Scripture Reading: (2 Corinthians 4:8-10).

8 We are troubled on every side, yet not distressed; we are perplexed, but not in despair;

9 Persecuted, but not forsaken; cast down, but not destroyed;

10 Always bearing about in the body the dying of the Lord Jesus, that the life also of Jesus might be made manifest in our body.

Introduction

Some people at Corinth did not like Paul.

They were infuriated at him because of his insistence on Christian morality and because he dared to correct those who said they were Christians, but lived like everyone else.

These worldly church members and the Judaizers joined forces against him.

The man who seemed to be the ringleader of the group was the same man that Paul scolded in 1 Corinthians for having an affair with his stepmother.

He said, “It is actually reported that there is immorality among you, and of a kind that is not found even among pagans; for a man is living with his father’s wife. And you are arrogant! Ought you not rather to mourn? Let him who has done this be removed from among you. For though absent in body I am present in spirit, and as if present, I have already pronounced judgment in the name of the Lord Jesus on the man who has done such a thing.

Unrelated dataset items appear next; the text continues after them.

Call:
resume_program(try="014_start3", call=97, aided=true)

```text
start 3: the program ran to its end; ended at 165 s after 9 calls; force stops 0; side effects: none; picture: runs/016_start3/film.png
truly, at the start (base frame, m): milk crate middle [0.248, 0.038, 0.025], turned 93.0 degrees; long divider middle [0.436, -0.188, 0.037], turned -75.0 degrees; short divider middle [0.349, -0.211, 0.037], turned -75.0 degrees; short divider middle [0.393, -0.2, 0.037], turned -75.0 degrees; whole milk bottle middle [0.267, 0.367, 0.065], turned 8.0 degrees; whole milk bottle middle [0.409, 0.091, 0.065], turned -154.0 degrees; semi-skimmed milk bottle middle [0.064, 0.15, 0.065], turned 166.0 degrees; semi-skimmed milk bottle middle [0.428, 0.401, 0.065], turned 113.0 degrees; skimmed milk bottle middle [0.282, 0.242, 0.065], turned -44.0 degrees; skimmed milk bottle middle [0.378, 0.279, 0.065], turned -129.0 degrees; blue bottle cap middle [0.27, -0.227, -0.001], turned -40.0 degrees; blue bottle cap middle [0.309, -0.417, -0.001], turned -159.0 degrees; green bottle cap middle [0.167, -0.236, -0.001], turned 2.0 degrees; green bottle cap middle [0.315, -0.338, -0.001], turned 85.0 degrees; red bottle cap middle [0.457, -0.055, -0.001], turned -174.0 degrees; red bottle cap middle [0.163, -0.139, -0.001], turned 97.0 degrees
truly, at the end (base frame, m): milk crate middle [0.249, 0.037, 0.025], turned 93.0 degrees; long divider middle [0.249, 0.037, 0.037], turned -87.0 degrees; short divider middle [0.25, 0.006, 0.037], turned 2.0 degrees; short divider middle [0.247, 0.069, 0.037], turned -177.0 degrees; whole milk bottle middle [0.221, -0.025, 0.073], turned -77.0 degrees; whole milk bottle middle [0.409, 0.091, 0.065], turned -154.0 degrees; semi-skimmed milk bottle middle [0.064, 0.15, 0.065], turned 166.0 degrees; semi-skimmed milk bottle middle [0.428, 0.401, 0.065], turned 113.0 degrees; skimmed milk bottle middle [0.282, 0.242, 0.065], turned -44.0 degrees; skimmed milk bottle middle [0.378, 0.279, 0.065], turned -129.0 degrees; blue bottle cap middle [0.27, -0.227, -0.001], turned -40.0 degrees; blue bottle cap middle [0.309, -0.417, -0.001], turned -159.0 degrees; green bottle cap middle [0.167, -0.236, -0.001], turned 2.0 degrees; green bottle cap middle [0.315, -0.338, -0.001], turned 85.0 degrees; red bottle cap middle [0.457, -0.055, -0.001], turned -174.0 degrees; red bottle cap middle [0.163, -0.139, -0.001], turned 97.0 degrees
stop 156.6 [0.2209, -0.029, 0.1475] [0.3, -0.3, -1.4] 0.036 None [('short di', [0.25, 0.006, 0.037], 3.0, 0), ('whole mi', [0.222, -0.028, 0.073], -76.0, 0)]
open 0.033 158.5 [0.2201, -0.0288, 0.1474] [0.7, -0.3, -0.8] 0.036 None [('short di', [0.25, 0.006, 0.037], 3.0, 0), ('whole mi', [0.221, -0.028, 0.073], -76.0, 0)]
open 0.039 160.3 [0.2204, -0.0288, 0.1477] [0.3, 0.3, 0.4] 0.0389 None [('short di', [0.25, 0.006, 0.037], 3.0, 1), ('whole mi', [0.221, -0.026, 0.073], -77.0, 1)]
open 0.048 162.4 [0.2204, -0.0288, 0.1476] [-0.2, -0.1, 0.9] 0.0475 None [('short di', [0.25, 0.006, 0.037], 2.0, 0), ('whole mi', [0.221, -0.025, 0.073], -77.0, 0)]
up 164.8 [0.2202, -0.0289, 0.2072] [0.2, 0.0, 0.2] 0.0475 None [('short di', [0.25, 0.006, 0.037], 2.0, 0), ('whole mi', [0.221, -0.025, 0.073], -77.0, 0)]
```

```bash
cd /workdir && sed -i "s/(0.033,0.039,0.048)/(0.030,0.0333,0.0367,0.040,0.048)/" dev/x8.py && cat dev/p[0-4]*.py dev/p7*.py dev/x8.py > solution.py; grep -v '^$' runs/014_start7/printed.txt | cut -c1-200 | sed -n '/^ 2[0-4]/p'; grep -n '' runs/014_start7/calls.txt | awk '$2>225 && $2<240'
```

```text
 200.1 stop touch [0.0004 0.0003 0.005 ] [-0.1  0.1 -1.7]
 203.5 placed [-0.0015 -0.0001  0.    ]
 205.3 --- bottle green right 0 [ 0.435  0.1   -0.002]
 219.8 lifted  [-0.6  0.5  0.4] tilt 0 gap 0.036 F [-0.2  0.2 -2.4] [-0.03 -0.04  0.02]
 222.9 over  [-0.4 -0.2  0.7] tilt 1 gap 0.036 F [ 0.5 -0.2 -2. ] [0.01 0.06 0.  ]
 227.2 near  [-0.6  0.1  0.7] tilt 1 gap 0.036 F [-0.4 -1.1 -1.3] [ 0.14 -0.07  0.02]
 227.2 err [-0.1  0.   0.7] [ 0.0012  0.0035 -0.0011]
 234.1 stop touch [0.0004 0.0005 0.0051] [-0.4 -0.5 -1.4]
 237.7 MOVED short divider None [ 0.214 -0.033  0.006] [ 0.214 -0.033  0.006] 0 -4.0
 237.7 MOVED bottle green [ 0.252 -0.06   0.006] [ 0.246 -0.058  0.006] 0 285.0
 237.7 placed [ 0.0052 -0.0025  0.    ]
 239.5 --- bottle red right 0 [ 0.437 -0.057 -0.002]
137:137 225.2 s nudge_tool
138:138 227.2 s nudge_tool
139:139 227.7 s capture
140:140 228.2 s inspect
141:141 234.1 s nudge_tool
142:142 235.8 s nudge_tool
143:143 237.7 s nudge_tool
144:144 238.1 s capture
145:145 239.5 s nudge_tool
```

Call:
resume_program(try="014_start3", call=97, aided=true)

When you are assembled, and my spirit is present, with the power of our Lord Jesus, you are to deliver this man to Satan for the destruction of the flesh, that his spirit may be saved in the day of the Lord Jesus” (5:1-5).

Apparently, this man was influential.

And evidentially, the man didn’t heed Paul’s words, because he continued to live in sin, and he led an open revolt against Paul and he took some of the church leaders with him.

Nevertheless, Paul wrote a second letter to the Corinthian church, and because of that letter they came back into line.

When they did, they recognized the evil that this man had done and they disciplined him.

But in the process, Paul was badly wronged by this man and by others in the church.

They said that Paul didn’t have the authority to criticize them.

And they also said that he didn’t have any letters of commendation from the church leaders in Jerusalem.

They bragged that they had letters of approval from Jerusalem and then they insulted Paul by saying that he had a weak and unimpressive appearance.

They also accused him of going back on his word, since he didn’t visit Corinth when he said he would.

If ever a man was wronged, Paul was.

But Paul had a strong Christian witness, even under fire, and he is the example that we are going to use today as we learn from God’s Word what to do “When You Have Been Wronged.”

Paul has provided us with three basic truths that we can apply to our own lives when we have been wronged.

The first of these truths is this, “ANY TIME WE ARE WRONGED WE CAN LEARN A LESSON FROM THE EXPERIENCE AND WE CAN EMERGE FROM THE EXPERIENCE, STRONGER AND WISER.”

When Paul was wronged, he learned three lessons from his experience.

For one thing, he learned how to triumph over wrong.

When I say you can triumph over wrong, I don’t mean that you can overcome it or defeat it.

But rather, you can refuse to be overcome or defeated by the wrong that has been done to you.

We may not be able to control what others do, but we can control how we respond to the wrong that they do to us.

Friends, there is both a human side and a divine side to this victory over the bad things that others do to us.

And if we will do our part, God will do his part.

You may ask, “What is our Part?” Or “What can we do?”

Well, there is such a thing as human endurance.

Paul had this to say in 2 Corinthians, “If we are afflicted, it is for your comfort and salvation; and if we are comforted, it is for your comfort, which you experience when you patiently endure the same sufferings that we suffer” (1:6).

Here, Paul is saying, “If we are afflicted, it is for your good, or if we are comforted, it is for your good.”

Everything else is secondary to these two main ideas.

Paul does not glory in suffering, as such.

But, he knows that suffering identifies us with Christ and with His church.

He also knows that, if you are suffering, there will be comfort for your suffering.